PolyP formation is closely associated with ppk1 gene in CPP. This means the cultivation time and volume will affect P consuming a lot. After comparing different cultivation conditions, we found that polyP productivity will reach the highest after inoculation for 14 hours, that is approximately 20mg/L. Besides, 100ml of synthetic wastewater in a 200ml Erlenmeyer flask has the highest output and the highest conversion efficiency. Without bacterial contamination and normal bacterial viability,it can almost convert all inorganic phosphates into polyphosphates.

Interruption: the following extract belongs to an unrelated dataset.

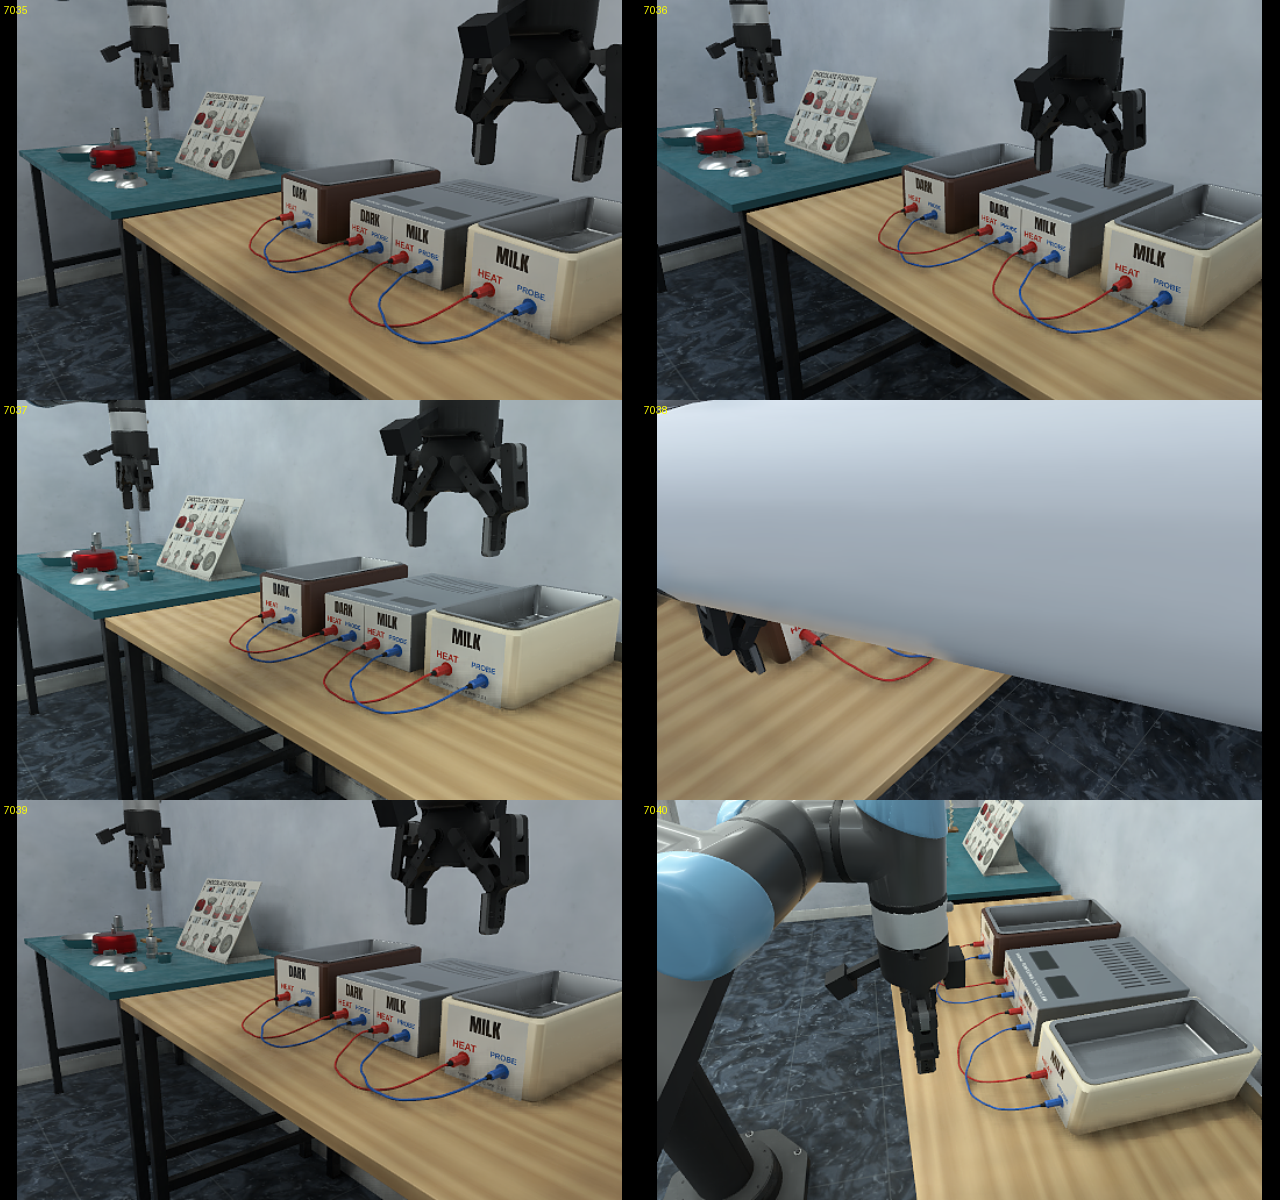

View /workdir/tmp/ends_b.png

iGEM2019_Nanjing China Experiment
This year our team develops a simple solo medium-copy plasmid-based polyphosphate kinase (PPK1) overexpression strategy for achieving maximum intracellular polyphosphate accumulation.
We test plasmid-borne ppk1 expression in CPP via qRT-PCR analysis, supernatant Pi concentration and optical density of CPP and CWT in Synthetic municipal wastewater(SMW).
Ps: SMW means Synthetic municipal wastewater
CPP means solo medium-copy C. f reundii ATCC8090 ppk in C. f reundii ATCC8090
CWT means wild type C. f reundii ATCC8090
Reference: Wang X , Wang X , Hui K , et al. Highly Effective Polyphosphate Synthesis, Phosphate Removal and Concentration Using Engineered Environmental Bacteria Based on a Simple Solo Medium-copy Plasmid Strategy[J]. Environmental Science & Technology, 2017:acs.est.7b04532.